Under the hood of Continuous space we do use a Grid space to do efficient nearest neighbor searches - and that’s the only aspect of the space you’re using at present.
Take a shot at doing that and if you get stuck, please reach out with specific questions!
This repo is empty, but we’re planning to fill it with examples like this if you’re interested in submitting it once you are finished Agents.jl_Example_Zoo.
I’ll give that a go. I will have to add in killing and adding bacteria at some point so I can account for the some of the fitness costs of expressing resistance at some point, but I think this should still be possible in a continuous space.
Hopefully I’ll get it to a point where I’m happy enough with it to be added to the collection in the example zoo.
Thanks again for the help, appreciated.
This sounds like a multiscale model. One thing you might do is run a large ensemble of bacterial models on a grid space, and develop a summary statistical description of the details. Then just run that summary description within each mobile “animal” agent in your main model. The details of which exact bacteria swap which plasmids with which other bacteria … INSIDE each animal is surely irrelevant to the infection dynamics, whereas the summaries such as how many of each type of bacteria are in each animal and whether they do or don’t have resistance plasmids are going to be important.
That’d be how I would proceed, and it’ll save you an enormous amount of computation.
Yeah, a decent way of thinking about it!
We have some discussion around similar concepts in advanced stepping, but a true multi-scale model is something we haven’t got in our zoo yet.
There is no reason why you can’t build a model within a model by storing it in the
model.properties actually, calling its
step! function from the parent model when you need to.
In one of my own research models. It’s actually make a copy of my current model state, do some modifications and throw it at an optimisation process. So there are plenty of ways you can approach this problem conceptually.
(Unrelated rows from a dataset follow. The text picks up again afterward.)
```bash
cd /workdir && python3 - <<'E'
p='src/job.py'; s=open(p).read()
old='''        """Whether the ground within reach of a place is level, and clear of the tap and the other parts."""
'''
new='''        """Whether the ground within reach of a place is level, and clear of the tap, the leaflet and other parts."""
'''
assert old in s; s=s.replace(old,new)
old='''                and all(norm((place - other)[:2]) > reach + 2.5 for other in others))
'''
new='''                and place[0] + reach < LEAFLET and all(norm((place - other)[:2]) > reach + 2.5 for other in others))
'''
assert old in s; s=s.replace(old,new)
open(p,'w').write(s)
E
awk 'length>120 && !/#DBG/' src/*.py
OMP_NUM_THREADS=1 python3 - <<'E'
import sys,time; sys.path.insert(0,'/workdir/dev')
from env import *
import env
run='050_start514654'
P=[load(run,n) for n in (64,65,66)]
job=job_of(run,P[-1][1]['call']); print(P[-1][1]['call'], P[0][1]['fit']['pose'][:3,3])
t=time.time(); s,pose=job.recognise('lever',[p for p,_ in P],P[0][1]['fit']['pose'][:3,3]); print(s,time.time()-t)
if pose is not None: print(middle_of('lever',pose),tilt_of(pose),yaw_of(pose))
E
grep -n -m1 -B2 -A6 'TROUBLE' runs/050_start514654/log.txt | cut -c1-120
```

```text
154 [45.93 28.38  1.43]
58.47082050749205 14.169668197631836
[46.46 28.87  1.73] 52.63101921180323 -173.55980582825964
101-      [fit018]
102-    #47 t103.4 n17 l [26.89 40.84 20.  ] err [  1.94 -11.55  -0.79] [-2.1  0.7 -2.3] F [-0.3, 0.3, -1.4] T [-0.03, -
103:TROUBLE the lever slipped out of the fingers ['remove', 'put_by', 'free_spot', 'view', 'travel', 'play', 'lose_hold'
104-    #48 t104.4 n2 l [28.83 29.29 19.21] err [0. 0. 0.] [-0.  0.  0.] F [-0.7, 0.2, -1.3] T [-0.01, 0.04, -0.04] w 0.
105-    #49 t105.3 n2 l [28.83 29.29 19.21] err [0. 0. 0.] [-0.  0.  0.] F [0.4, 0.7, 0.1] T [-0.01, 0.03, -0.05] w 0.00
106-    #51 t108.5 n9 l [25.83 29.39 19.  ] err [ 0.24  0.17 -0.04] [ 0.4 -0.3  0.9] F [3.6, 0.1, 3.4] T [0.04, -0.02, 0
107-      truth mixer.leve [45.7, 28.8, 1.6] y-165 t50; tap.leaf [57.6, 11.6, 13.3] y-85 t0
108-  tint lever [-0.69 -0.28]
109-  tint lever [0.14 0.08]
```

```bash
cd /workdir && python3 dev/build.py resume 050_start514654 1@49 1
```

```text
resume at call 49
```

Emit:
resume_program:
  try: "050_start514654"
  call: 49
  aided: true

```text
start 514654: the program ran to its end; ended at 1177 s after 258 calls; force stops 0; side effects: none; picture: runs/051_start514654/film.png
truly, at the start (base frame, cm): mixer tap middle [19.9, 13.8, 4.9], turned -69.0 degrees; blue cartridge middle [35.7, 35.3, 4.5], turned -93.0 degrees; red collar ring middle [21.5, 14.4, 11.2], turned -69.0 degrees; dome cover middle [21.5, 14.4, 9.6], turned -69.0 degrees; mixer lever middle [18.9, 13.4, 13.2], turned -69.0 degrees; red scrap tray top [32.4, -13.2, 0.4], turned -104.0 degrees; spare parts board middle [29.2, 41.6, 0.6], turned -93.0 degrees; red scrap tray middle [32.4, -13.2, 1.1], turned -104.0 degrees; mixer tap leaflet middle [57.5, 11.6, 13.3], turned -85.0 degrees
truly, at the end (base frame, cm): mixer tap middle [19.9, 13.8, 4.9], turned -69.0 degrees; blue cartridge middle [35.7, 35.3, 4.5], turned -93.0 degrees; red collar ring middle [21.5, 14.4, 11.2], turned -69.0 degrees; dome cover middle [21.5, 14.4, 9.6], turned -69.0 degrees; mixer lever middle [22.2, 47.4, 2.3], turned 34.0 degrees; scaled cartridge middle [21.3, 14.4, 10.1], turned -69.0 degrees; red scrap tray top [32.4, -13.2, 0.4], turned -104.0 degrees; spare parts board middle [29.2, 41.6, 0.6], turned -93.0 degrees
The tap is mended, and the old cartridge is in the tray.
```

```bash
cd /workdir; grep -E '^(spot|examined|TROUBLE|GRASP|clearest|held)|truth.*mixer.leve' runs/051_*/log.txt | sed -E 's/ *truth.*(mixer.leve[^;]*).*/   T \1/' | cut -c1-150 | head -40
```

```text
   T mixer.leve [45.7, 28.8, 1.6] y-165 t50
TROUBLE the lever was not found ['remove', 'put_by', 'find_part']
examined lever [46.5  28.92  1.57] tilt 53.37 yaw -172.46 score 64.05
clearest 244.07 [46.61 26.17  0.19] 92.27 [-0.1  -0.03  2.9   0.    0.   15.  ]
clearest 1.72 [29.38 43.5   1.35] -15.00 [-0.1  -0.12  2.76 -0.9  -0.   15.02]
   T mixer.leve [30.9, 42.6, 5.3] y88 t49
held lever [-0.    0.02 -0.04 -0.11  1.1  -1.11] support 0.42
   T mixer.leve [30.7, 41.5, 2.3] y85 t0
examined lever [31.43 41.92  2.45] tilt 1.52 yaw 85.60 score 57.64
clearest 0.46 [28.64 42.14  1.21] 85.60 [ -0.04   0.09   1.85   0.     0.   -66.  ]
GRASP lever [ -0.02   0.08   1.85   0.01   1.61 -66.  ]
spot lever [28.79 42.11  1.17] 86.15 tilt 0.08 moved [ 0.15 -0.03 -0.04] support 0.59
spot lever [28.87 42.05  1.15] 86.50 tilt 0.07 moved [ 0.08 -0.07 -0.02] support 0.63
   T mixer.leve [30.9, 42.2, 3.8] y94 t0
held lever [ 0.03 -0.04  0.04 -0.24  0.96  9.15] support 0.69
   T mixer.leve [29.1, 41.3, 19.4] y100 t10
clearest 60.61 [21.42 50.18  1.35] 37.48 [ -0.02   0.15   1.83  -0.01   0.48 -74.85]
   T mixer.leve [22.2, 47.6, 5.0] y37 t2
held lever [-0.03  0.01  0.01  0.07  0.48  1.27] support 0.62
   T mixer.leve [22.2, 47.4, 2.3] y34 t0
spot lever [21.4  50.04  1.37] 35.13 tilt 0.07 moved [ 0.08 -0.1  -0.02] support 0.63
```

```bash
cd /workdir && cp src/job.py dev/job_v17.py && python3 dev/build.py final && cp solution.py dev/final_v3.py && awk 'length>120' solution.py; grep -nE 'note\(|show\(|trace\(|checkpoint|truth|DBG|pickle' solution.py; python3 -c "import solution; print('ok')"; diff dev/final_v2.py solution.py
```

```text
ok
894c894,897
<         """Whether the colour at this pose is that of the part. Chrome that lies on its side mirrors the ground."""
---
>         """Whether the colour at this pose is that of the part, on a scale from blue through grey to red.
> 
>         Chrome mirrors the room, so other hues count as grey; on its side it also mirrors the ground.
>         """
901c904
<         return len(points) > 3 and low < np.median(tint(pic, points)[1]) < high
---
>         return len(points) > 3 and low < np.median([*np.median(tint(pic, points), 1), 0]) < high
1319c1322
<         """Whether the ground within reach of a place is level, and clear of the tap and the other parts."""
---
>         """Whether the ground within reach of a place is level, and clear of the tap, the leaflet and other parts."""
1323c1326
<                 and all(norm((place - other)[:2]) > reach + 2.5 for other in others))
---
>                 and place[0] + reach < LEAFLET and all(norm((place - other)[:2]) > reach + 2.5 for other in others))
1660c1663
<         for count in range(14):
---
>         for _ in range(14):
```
I’ve had a play with creating a union of agent types in same space, but I think the multi-scale approach makes the most sense to me. Modelling the within host population and passing a summary of that back to the host at each time step is in line with what I’d like to achieve. The specifics of what is happening with each bacteria isn’t of great relevance, but the overall trend of what is going on in the bacterial population is.
I’ll have a look at the examples, and have go at building a multi-scale model and report back when I (somewhat inevitably) get stuck!